Anonymous wrote:
Anonymous wrote:If your concern is to replenish the tax base, then it seems that welcoming masses of minimum-wage people who are likely to require substantial - and costly - public benefits. A much better solution would be to increase the number of educated, well-paid immigrants whose incomes, spending and attendant tax contributions will inject much more fuel into the economy.
The research indicates that while first-gen immigrants use more benefits, that is mainly attributable to their native born children, who later go on to contribute at higher levels.
Once again, the issue here is that we don't have enough low-skill workers based on our demographics.
Let me post this again:
"As controversy continued to rage on Thursday about the Trump Administration’s policy of separating migrant families at the southern border, the Census Bureau published new data that show why the United States will need more immigrants, not fewer, in the coming decades...
From a public-finance perspective, there are several possible ways to tackle the looming challenge. One is to reduce the level of retirement benefits significantly—but that would be very unpopular and difficult to achieve politically. A second option is to increase the proportion of people who are working, among both working-age people and senior citizens. That, too, would be a mighty challenge, because the trend is going in the opposite direction. Since the start of 2000, the employment-to-population ratio among adults sixteen or older has fallen, from 64.6 per cent to 60.4 per cent, according to the Bureau of Labor Statistics. To be sure, the Great Recession and its aftermath were partly responsible for this decline. But so was the aging population: employment rates tend to decline in older-age cohorts.
The final option is to welcome more immigrants, particularly younger immigrants, so that, in the coming decades, they and their descendants will find work and contribute to the tax base. Almost all economists agree that immigration raises G.D.P. and stimulates business development by increasing the supply of workers and entrepreneurs. There is some disagreement about the net fiscal impact of first-generation migrants. The argument is that they tend to be less educated and therefore earn lower wages than the native population, and that they tend to contribute less in taxes. But this is disputed. There is no doubt about the contribution that immigrant families make over the longer term, however.

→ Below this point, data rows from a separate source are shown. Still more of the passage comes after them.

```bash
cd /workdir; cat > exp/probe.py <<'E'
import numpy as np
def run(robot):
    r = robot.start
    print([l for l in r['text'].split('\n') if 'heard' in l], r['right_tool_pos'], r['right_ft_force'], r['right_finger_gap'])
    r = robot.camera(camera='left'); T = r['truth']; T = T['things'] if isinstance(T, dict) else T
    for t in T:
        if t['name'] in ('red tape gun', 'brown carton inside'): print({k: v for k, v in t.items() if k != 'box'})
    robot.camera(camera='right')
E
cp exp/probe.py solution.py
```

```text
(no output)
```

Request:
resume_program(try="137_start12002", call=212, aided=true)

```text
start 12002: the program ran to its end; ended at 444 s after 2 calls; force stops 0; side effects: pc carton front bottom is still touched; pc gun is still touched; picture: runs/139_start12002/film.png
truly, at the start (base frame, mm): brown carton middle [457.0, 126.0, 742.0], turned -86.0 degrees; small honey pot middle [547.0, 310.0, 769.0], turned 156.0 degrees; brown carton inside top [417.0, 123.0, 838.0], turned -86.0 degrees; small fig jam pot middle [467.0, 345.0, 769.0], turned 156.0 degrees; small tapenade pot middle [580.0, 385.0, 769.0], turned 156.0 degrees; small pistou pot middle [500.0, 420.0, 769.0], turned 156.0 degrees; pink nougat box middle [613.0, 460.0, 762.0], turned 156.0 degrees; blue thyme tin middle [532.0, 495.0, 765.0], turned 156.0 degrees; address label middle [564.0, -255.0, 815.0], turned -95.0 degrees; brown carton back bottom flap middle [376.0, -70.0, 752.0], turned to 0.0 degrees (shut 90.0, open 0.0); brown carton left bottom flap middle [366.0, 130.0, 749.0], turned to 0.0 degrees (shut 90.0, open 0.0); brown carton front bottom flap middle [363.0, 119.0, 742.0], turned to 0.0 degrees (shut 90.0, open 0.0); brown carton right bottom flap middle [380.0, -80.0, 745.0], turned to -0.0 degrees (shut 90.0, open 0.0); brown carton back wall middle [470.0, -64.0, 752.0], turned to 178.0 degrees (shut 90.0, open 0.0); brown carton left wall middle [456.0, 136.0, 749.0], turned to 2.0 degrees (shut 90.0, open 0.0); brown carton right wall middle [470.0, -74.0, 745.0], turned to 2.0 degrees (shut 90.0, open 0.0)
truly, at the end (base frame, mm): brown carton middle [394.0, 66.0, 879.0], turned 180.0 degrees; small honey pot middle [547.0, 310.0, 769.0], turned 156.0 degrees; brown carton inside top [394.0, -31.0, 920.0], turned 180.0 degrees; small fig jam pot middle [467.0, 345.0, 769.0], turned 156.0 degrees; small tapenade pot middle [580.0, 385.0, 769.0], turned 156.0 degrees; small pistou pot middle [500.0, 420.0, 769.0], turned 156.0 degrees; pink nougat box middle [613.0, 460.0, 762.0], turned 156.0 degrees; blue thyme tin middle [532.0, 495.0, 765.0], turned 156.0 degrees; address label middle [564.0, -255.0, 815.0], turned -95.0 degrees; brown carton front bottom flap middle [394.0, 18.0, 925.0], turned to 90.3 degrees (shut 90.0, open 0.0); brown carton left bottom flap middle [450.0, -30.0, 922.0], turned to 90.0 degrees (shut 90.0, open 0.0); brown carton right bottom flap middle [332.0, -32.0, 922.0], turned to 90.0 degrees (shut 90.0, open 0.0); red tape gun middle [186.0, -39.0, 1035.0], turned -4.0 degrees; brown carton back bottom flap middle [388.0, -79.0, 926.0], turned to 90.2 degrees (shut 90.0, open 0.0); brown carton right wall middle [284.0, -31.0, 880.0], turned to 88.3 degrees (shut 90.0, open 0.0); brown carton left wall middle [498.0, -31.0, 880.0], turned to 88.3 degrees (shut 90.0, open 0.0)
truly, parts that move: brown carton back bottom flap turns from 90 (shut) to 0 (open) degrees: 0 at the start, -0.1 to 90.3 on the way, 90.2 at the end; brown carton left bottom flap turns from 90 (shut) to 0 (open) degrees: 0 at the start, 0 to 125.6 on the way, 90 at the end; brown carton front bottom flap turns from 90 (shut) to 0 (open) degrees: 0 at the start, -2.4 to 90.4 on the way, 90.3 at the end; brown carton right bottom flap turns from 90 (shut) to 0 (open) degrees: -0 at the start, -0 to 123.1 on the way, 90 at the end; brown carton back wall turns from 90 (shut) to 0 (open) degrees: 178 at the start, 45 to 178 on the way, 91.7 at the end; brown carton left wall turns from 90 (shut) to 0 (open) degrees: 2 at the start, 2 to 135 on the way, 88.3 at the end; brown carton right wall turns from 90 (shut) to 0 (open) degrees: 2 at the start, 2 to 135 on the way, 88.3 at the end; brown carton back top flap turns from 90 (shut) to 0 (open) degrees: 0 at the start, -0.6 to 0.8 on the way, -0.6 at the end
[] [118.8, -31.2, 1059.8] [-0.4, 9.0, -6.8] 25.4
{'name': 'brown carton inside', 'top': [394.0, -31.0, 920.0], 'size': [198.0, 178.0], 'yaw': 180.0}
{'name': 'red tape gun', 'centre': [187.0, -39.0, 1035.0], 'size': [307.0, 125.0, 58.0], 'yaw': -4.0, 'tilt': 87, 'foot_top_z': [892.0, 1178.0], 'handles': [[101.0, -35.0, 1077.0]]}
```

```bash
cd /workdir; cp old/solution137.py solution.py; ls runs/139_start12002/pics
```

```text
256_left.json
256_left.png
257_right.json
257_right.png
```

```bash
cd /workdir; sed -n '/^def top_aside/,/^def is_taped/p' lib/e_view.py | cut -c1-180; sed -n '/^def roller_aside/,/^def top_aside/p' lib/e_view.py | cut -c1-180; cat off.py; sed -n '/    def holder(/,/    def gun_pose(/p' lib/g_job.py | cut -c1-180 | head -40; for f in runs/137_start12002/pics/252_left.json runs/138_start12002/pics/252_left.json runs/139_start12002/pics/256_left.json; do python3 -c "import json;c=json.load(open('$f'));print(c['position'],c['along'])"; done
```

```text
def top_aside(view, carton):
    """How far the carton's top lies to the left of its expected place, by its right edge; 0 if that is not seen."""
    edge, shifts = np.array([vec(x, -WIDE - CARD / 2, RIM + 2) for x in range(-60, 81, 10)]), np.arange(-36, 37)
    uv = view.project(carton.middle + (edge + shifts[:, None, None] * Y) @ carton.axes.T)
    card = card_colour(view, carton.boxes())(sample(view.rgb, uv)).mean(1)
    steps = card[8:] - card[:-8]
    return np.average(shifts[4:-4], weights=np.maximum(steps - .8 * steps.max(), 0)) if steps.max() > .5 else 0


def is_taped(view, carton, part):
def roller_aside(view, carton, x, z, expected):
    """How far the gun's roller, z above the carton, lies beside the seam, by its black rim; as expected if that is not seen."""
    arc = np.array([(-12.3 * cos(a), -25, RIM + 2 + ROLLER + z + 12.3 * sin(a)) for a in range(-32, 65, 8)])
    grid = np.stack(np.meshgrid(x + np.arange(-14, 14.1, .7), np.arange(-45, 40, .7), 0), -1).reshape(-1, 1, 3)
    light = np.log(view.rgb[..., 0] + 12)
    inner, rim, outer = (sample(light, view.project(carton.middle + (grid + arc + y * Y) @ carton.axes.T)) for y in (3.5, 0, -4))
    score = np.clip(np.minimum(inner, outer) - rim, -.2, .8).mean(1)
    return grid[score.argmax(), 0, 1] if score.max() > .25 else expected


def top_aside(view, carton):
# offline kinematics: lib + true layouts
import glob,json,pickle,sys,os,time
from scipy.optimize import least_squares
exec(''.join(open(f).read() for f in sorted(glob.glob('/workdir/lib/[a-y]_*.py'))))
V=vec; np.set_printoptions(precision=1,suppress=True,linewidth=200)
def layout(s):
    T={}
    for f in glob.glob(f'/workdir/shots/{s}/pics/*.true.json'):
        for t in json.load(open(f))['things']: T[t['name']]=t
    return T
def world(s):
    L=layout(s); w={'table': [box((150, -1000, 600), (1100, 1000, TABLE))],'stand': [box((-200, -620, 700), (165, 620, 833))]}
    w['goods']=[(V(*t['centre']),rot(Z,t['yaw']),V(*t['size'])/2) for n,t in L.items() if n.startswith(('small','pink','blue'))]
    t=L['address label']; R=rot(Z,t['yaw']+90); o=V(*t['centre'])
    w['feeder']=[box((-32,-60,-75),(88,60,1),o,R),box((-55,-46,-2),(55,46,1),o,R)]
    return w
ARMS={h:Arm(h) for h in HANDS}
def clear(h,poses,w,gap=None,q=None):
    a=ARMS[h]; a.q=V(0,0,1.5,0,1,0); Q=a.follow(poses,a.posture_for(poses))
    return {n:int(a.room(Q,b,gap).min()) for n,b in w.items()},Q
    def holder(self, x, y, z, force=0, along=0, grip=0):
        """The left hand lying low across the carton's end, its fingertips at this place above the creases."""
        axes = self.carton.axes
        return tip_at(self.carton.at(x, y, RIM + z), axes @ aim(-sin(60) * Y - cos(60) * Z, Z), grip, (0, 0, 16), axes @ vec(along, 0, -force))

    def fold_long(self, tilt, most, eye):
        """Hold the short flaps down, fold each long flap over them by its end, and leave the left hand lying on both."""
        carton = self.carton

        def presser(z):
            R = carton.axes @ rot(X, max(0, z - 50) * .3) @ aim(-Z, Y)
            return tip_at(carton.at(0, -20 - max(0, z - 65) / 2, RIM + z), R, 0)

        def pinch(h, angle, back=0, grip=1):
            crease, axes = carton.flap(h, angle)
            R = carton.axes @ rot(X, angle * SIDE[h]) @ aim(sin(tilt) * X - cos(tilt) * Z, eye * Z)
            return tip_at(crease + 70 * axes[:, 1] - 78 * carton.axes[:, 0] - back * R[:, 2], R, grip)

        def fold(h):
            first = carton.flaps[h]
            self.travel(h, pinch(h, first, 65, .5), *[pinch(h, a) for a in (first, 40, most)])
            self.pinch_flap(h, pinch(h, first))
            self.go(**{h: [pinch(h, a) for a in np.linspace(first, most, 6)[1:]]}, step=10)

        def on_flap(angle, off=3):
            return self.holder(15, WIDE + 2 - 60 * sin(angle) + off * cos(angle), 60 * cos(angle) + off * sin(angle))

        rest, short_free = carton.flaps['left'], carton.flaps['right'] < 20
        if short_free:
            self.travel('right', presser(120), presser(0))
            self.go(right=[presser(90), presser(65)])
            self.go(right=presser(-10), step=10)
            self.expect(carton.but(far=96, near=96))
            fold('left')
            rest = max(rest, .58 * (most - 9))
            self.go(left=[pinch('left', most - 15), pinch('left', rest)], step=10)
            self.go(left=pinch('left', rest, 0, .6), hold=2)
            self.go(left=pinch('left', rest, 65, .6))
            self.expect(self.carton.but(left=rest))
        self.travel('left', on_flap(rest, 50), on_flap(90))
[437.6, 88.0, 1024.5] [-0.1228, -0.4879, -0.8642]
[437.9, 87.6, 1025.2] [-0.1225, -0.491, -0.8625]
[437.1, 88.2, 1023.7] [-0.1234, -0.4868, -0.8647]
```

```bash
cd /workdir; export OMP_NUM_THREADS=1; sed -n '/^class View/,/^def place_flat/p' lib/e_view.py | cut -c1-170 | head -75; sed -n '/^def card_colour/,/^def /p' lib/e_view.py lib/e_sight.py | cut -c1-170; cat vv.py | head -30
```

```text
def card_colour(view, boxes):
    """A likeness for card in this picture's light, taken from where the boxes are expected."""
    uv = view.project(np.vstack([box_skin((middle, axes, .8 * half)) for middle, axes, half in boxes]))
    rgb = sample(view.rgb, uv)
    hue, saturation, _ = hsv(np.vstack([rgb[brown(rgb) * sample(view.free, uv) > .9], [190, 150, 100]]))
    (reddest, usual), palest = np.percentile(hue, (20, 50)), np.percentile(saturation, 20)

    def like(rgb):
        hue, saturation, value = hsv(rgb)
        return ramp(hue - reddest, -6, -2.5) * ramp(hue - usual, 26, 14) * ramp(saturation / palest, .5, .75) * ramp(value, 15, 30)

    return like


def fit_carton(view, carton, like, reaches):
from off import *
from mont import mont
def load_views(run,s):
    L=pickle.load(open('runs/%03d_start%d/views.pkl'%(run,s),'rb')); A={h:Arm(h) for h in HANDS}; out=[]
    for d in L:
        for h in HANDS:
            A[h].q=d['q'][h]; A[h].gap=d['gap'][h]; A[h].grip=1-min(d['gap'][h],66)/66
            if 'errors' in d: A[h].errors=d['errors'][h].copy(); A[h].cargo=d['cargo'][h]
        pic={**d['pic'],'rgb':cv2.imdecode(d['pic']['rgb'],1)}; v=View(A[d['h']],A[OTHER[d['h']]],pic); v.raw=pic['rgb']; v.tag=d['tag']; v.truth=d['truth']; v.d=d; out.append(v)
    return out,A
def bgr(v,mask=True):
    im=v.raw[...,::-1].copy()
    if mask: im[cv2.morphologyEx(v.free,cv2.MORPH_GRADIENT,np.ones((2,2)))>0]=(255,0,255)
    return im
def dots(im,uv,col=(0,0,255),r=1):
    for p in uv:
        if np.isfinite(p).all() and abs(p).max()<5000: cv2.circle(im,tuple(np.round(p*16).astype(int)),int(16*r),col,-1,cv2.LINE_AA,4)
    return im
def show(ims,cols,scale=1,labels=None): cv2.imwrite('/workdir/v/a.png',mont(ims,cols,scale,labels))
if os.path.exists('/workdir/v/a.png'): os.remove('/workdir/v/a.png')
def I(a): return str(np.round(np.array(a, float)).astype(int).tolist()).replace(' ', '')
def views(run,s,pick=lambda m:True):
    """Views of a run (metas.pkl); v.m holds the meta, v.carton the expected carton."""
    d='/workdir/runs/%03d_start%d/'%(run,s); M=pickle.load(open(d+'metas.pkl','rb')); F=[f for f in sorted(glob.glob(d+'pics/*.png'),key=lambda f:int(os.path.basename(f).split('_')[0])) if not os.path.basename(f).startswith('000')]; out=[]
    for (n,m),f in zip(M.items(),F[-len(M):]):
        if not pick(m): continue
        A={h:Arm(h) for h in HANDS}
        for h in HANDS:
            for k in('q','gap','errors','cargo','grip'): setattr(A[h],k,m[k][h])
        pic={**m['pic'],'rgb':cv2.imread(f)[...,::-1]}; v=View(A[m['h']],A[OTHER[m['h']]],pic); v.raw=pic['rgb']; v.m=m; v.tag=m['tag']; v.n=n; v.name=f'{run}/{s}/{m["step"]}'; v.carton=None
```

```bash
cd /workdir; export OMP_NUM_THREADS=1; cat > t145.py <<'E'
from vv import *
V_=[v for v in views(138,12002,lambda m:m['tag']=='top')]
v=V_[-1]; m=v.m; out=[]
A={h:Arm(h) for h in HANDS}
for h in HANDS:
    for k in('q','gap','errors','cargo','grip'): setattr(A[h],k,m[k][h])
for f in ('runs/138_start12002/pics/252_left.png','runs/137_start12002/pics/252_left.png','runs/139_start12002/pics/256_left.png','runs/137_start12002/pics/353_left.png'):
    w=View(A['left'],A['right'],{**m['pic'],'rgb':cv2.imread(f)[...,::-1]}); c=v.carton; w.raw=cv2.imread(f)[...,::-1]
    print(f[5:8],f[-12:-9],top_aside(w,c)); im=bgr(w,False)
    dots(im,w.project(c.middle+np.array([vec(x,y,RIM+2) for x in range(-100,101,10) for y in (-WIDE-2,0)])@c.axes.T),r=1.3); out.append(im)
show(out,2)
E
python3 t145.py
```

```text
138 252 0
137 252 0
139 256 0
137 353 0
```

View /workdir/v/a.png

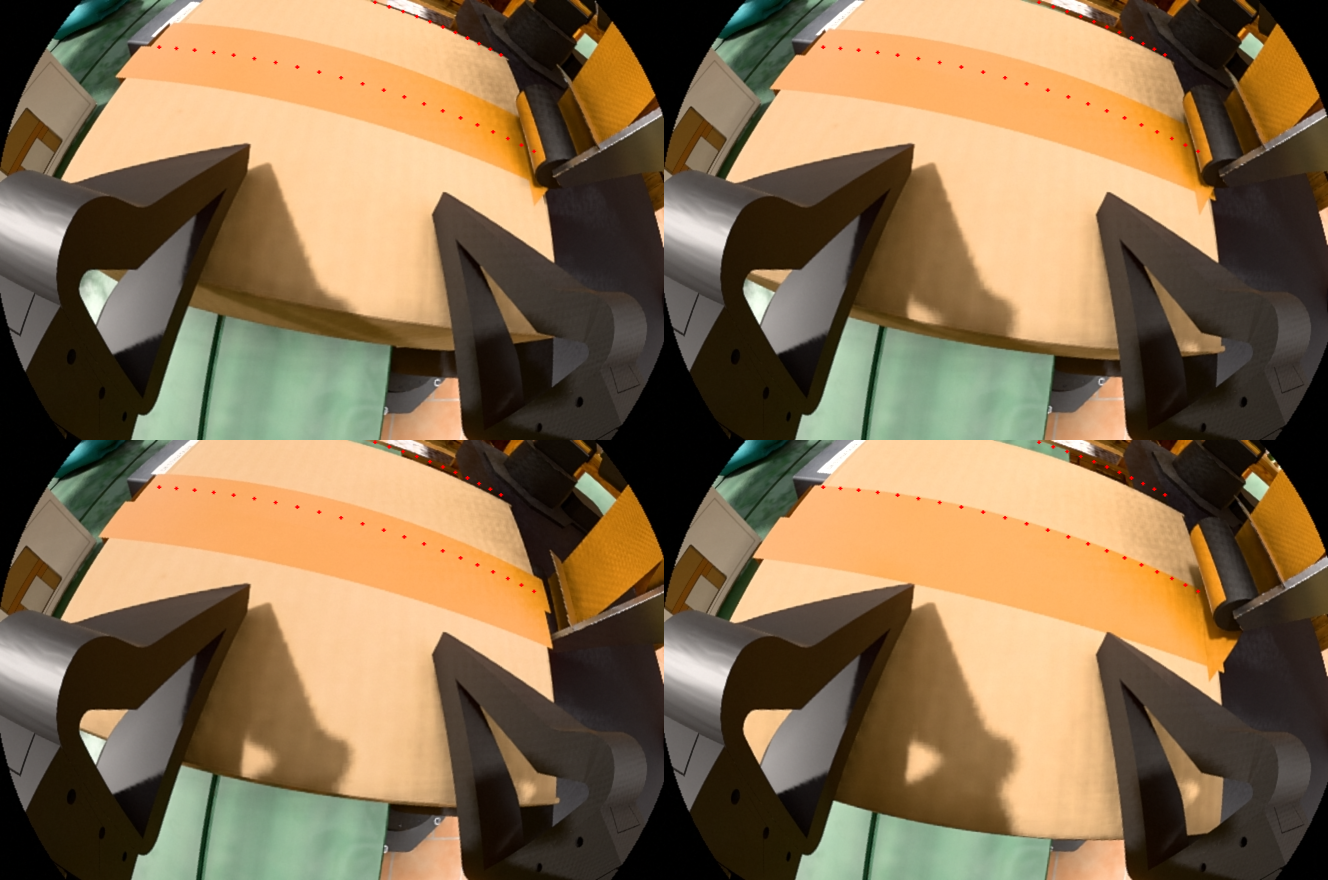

“Second-generation adults—the children of immigrants—had, on average, a more favorable net fiscal impact for all government levels combined than either first-generation immigrants or the rest of the native-born population,” a study of the period from 1994–2013 by the National Academies of Sciences, Engineering, and Medicine, published in 2016, pointed out. “Reflecting their slightly higher educational achievement, as well as their higher wages and salaries, the second generation contributed more in taxes on a per capita basis during working ages than did their parents or other native-born Americans.”
In the long run, welcoming immigrants is a good investment for the United States. The entire history of the country demonstrates this fact."
https://www.newyorker.com/news/our-columnists/why-the-united-states-needs-more-immigrants
"Let’s just say it plainly: The United States needs more low-skilled immigrants."